Au sommet de l’Etat koweïtien, le rajeunissement n’est pas à l’ordre du jour et le changement probablement non plus. Après l’annonce, mardi 29 septembre, du décès de l’émir Sabah Al-Ahmad Al-Sabah, qui régnait sur la pétromonarchie depuis 2006 et s’est éteint à l’âge de 91 ans, dans l’hôpital du Minnesota (nord des Etats-Unis) où il était traité depuis juillet, c’est le prince héritier, son demi-frère Nawaf Al-Ahmed Al-Sabah, âgé de 83 ans, qui a été intronisé.

Le nouveau monarque, vieux routier de la politique koweïtienne, qui était ministre de la défense lors de l’invasion irakienne de 1990, a prêté serment mercredi, devant le Parlement, institution-clé de l’émirat, qui jouit du système politique le plus ouvert de la péninsule arabique. Le visage couvert d’un masque anti-coronavirus, le cheikh Nawaf s’est engagé à poursuivre l’œuvre de son prédécesseur, infatigable médiateur, attaché à l’unité du Golfe et du monde arabe.
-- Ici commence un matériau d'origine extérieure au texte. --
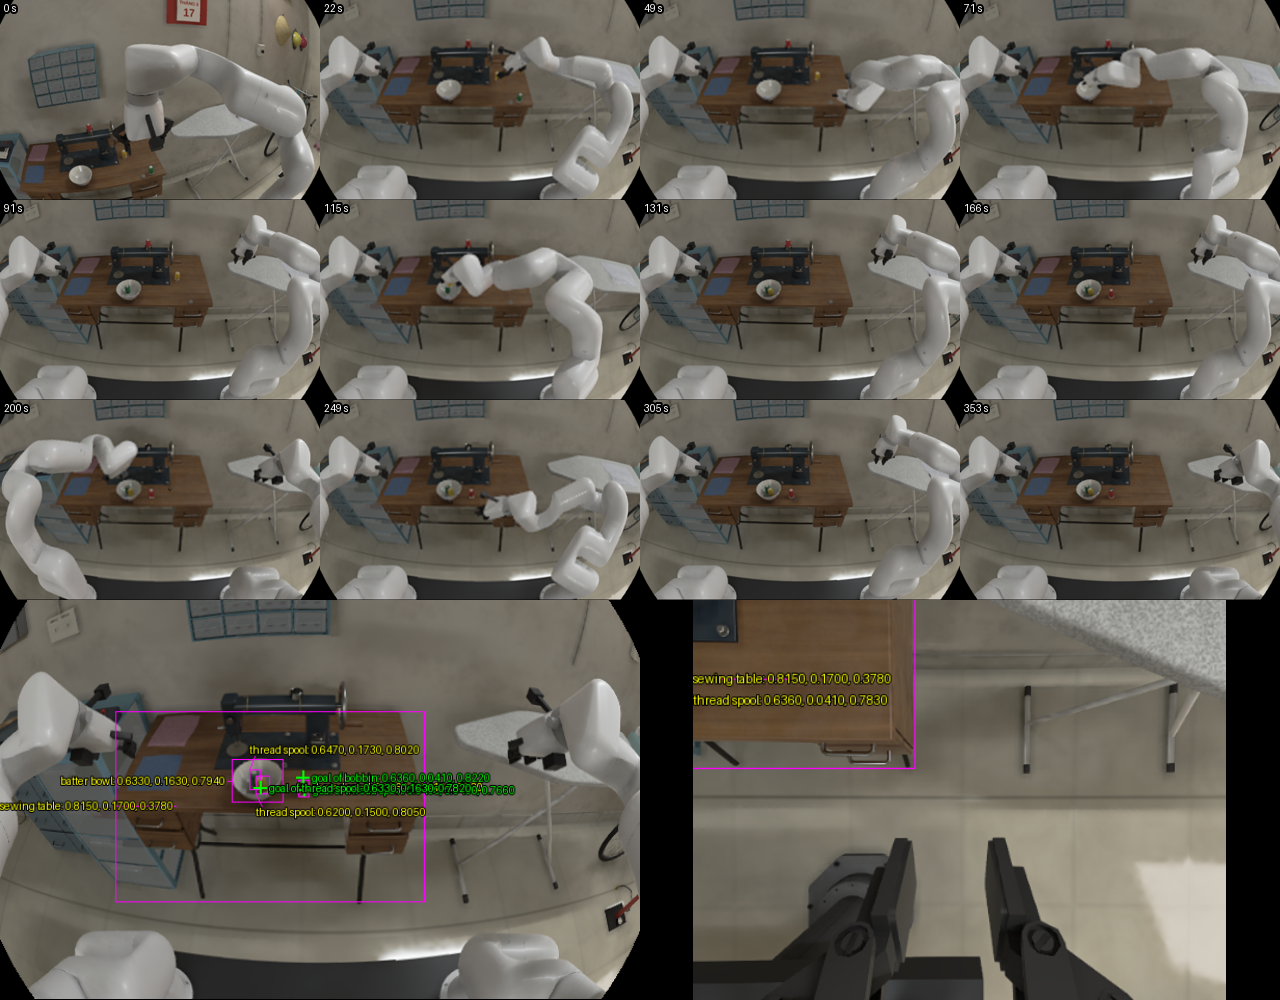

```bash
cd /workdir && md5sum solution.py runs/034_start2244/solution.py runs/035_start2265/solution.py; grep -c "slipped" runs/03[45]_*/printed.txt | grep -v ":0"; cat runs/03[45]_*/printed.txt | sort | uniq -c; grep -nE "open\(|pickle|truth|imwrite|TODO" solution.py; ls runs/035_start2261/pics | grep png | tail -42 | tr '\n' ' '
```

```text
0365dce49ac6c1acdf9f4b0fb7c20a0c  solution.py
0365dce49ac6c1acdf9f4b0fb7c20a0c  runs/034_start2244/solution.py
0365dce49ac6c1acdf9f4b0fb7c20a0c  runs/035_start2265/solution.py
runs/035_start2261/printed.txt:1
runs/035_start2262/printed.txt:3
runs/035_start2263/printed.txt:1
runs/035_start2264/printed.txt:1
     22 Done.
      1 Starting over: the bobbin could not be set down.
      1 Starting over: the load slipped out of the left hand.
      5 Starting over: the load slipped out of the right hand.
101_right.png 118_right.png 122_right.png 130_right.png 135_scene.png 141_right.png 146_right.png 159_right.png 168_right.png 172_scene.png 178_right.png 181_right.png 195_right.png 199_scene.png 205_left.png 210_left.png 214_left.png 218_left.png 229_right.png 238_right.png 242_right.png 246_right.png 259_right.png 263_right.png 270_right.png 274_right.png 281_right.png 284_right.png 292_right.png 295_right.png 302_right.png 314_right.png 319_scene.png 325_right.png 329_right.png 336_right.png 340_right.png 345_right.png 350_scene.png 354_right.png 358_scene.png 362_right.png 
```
Les funérailles du défunt, dont la dépouille a été rapatriée par avion des Etats-Unis, se sont déroulées le même jour, dans une mosquée de la capitale, Koweït, en cercle restreint, du fait des mesures de lutte contre l’épidémie de Covid-19. Alors que les dignitaires autorisés à participer à la prière se prosternaient, le nouvel émir est demeuré assis sur un fauteuil, le signe d’une santé probablement fragile. Seuls deux responsables étrangers ont participé à la cérémonie, l’émir du Qatar, Tamim Ben Hamad Al-Thani, et le ministre de l’intérieur des Emirats arabes unis (EAU), Saïf Ben Zayed Al-Nahyan.

Guerre froide entre monarchies

La présence de représentants de ces deux Etats, qui sont à couteaux tirés depuis plus de trois ans, atteste de l’aura dont jouissait le cheikh Sabah. Ministre des affaires étrangères de son pays pendant quatre décennies, il fut un pôle de stabilité dans une région pleine de turbulences, toujours prêt à désamorcer les crises et à collecter de l’aide humanitaire pour ses frères arabes. Aussi bien l’Iran que l’Arabie saoudite, les deux puissances en lutte pour la suprématie au Proche-Orient ont d’ailleurs salué la mémoire du vieux sage du Golfe.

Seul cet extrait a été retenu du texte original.